Preocupadas com a aparência, pessoas chegadas sugerem que uma lipoaspiração não iria mal. Retribuo a gentileza dizendo que elas estão cada vez mais jovens e daqui a pouco poderão aprimorar o porte apolíneo, o nariz aquilino e a postura heráldica, preparando-se para algum cargo importante, como o de Imperador. Sou equilibrado com meus pares: vejo o melhor para contrabalançar o que eles enxergam de pior em mim.

Como evito baladas para não provocar assombros, acabo recebendo em casa a visita interessada dos velhos amigos, que chegam de olhos arregalados e saem sacudindo a cabeça. Imagino que seja a soma da angústia provocada pela curiosidade e a certeza de que não tenho mais jeito.

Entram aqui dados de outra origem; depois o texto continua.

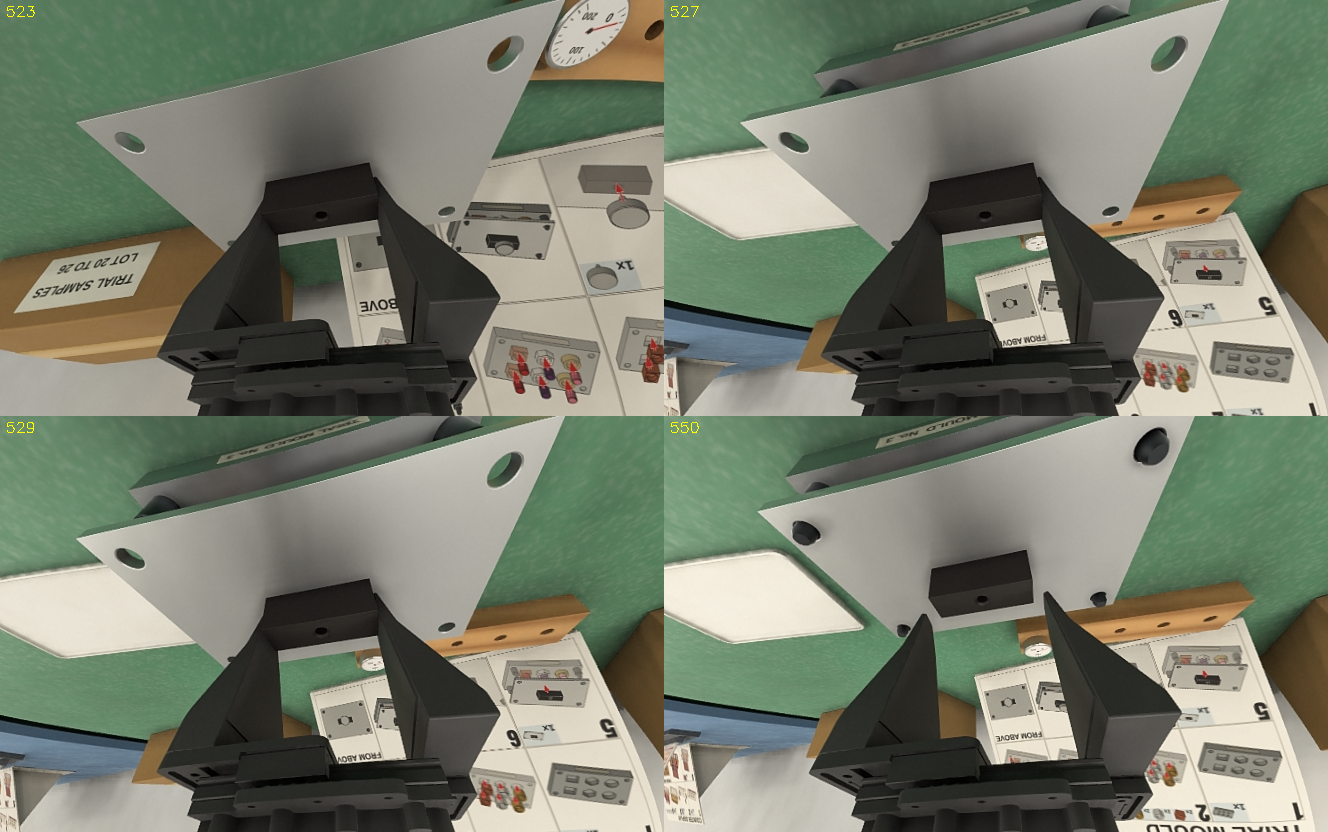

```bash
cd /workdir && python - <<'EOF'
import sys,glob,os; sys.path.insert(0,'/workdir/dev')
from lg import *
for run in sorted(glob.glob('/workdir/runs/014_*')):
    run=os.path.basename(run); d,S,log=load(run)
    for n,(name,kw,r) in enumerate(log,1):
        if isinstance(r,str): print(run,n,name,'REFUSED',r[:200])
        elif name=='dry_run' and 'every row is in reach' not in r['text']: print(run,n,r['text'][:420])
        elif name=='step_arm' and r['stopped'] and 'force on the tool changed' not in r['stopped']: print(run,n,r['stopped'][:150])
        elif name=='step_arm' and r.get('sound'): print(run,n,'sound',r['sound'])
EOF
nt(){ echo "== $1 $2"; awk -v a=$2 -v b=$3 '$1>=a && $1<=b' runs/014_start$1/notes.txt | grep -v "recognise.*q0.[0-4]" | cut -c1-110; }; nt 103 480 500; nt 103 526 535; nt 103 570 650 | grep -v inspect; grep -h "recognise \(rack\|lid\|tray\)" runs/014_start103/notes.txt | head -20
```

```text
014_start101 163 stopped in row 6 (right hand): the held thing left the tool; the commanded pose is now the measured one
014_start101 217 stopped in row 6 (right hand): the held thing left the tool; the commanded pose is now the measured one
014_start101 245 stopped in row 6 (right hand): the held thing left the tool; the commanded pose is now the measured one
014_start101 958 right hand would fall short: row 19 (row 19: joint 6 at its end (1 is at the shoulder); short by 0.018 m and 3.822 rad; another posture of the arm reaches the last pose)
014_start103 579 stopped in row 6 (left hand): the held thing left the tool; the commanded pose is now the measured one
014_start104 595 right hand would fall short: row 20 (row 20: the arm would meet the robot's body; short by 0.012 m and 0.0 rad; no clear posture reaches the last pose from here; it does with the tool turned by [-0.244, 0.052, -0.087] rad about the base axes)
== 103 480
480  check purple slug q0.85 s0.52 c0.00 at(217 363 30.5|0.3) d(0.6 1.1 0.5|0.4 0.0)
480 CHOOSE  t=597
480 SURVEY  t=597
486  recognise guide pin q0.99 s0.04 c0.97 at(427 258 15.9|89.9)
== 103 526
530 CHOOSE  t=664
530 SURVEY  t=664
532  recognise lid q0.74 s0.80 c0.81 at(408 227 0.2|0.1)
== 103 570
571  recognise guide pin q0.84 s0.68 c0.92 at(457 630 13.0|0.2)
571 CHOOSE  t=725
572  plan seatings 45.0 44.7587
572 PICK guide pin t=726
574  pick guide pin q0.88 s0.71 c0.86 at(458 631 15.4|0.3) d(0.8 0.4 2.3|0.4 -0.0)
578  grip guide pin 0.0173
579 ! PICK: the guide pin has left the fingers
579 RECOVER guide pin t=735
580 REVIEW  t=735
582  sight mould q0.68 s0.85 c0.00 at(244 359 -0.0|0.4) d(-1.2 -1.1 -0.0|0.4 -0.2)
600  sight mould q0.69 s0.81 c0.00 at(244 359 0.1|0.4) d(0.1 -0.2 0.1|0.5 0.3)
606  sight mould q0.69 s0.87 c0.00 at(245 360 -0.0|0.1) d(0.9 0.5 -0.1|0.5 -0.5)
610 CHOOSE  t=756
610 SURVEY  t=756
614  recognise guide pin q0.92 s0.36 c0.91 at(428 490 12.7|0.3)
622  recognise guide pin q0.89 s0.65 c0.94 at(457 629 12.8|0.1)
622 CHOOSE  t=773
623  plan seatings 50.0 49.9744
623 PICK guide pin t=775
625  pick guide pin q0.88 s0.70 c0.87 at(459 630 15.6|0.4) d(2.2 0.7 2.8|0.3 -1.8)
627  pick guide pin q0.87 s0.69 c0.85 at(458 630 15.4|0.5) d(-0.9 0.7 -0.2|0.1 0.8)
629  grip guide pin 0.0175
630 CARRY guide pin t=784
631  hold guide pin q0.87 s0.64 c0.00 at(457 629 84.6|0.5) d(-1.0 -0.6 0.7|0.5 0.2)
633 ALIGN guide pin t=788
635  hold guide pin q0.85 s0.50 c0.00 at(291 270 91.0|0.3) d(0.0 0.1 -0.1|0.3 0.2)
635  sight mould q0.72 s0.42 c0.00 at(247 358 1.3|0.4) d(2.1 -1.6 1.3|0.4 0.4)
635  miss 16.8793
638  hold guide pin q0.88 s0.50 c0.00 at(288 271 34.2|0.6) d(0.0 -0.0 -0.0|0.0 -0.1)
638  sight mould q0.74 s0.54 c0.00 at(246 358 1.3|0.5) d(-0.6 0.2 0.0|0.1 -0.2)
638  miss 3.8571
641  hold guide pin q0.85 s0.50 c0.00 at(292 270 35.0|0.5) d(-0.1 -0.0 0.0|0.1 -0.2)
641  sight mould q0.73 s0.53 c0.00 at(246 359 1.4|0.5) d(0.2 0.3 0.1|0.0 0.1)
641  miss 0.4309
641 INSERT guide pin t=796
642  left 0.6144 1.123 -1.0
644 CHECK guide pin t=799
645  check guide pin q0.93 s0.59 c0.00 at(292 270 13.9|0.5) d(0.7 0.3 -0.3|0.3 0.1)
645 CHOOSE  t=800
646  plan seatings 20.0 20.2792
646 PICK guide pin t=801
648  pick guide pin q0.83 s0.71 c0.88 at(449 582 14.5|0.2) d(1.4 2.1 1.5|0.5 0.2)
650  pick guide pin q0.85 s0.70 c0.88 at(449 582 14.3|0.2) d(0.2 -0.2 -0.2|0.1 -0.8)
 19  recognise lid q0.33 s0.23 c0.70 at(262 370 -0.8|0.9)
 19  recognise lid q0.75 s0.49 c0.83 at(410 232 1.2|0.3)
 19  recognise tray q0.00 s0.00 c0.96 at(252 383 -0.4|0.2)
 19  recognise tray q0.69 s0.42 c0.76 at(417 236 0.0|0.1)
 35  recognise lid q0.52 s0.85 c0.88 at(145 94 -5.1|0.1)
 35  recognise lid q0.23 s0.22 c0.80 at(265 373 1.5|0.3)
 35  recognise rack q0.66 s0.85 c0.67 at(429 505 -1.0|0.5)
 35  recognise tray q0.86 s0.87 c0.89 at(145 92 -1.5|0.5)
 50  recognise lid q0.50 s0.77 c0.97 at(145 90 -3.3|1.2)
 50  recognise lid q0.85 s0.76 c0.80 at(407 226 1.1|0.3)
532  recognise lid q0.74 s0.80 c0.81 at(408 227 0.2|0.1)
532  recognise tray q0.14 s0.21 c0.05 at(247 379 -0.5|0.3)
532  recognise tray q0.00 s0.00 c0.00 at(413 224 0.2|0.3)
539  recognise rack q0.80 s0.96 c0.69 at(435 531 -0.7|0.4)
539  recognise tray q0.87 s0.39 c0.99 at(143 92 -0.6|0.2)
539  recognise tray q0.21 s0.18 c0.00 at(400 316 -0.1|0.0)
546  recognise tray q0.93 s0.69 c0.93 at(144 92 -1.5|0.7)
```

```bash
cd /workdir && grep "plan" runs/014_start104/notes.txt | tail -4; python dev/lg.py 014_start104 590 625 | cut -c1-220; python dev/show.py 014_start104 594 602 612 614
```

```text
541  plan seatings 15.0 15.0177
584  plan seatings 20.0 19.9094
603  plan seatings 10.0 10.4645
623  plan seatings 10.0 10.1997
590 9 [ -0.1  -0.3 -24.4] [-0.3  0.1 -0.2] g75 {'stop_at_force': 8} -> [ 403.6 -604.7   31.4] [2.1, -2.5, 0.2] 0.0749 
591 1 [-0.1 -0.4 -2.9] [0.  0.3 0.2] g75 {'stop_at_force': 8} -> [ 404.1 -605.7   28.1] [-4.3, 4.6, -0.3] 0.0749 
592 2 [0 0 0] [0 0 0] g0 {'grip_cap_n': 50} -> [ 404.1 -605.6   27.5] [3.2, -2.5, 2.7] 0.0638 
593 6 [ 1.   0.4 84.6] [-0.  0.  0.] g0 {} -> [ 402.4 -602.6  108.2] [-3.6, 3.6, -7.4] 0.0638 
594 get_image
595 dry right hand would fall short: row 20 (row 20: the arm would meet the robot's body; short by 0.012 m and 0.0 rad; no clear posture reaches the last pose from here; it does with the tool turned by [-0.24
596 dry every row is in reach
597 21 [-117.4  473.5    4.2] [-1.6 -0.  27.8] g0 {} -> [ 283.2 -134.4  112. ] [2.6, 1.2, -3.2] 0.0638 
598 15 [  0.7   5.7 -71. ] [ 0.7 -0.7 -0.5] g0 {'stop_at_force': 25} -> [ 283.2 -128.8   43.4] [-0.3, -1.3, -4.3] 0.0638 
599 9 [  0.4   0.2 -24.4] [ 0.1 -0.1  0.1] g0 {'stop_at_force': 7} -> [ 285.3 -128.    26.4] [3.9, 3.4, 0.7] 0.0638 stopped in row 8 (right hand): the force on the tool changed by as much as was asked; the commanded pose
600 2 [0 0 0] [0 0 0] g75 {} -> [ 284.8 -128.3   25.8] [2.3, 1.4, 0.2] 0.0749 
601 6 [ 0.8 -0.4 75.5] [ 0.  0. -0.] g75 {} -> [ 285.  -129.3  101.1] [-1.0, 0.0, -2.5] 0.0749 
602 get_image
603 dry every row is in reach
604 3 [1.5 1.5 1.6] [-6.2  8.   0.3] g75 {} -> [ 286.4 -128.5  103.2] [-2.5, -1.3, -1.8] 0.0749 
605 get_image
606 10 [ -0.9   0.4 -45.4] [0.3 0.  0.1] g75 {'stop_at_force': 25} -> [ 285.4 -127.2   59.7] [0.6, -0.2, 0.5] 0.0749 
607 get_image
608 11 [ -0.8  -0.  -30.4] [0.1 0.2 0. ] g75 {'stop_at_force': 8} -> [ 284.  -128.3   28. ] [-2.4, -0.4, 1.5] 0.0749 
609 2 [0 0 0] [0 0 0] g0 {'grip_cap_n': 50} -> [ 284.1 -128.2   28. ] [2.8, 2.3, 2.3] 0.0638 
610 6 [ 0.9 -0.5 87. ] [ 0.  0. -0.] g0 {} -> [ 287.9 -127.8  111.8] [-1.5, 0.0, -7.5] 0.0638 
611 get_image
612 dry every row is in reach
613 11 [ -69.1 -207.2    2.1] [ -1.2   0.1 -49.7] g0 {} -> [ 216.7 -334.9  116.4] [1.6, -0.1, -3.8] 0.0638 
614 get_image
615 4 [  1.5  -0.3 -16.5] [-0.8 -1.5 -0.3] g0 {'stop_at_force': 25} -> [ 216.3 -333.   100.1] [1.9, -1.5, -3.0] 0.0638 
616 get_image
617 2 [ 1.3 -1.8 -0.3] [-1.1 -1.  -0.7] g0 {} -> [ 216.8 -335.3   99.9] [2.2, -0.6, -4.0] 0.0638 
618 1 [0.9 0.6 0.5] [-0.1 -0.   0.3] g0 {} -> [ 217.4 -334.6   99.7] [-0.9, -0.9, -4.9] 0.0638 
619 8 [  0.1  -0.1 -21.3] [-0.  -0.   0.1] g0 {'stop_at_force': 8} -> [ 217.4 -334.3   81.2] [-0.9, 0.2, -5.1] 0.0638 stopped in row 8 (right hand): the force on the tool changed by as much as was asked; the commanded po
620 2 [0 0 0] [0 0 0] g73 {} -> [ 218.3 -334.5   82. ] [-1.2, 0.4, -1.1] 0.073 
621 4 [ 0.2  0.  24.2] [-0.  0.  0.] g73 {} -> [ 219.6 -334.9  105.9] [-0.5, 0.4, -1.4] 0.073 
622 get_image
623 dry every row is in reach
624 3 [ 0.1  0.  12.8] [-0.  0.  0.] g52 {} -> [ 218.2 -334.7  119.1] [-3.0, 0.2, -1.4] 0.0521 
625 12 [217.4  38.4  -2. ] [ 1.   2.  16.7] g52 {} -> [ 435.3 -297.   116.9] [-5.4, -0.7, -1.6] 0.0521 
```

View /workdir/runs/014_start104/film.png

O mais trabalhoso é evitar que me fotografem. Quando eu estava na faixa dos 30 anos, todas as lentes fugiam de mim, agora parece que não querem mais me largar. Alguém me propôs colocar uma fantasia de panda gigante, subir numa árvore e fazer roar portando uma placa contra o aquecimento global. O objetivo seria ilustrar o cartaz de um evento em Copenhague. Expliquei que galho nenhum suporta mais a intensidade da massa corpórea. Fui aconselhado a fazer trabalho voluntário como Papai Noel, mas sou alérgico a renas.

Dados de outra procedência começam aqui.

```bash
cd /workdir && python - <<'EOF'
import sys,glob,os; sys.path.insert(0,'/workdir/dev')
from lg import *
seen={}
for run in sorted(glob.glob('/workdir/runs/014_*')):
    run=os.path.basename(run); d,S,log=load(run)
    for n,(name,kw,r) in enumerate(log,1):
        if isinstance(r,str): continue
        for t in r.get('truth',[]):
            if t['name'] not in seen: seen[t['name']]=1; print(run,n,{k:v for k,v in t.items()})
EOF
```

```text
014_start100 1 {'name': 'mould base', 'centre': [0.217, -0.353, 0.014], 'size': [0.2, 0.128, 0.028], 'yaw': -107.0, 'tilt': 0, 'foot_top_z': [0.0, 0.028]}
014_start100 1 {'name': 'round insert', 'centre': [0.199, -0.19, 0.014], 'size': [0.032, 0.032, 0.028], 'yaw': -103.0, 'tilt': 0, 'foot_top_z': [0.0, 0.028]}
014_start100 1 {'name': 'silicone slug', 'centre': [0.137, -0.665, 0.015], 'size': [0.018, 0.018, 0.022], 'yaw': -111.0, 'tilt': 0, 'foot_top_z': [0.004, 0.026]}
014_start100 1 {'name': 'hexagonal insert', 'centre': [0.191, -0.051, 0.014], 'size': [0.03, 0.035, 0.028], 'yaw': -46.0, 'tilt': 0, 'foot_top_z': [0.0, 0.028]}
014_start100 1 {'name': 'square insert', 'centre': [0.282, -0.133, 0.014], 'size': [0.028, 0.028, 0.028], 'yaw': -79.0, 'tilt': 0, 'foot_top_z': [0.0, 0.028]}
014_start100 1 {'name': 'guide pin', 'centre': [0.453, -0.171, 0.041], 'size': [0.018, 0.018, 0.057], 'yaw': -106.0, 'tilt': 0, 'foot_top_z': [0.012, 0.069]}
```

Não posso perder minha forma tão arduamente conseguida em muita quilometragem de rede na varanda, porque sem ela não poderia curtir os Simpsons no final das manhãs. Minha neta faz questão da companhia do avô tão parecido com o trapalhão Homer. No final do episódio do dia, a graça é lembrar as cenas em que palavras hilárias relacionadas com a cintura ocupam lugar de destaque. Isso me aproxima da nova geração para desfrutar do carinho debochado de quem pesa um pouco mais de 20 quilos e treina para ser bailarina no futuro.

A vida é assim, cheia de truques. Passamos décadas acumulando o que não tem serventia, mas um dia vemos nossa descendência riscar o ar com a graciosidade do gesto. Éramos parecidos quando vislumbrávamos as maravilhas do século 21. De todos os sonhos, o menos prestigiado era exatamente o de cuidar dos rebentos da nova linhagem. Mas é ele que nos sustenta hoje com sua leveza que desfaz o peso de tanta vida, graças ao sorriso aberto na evolução de um pas de deux.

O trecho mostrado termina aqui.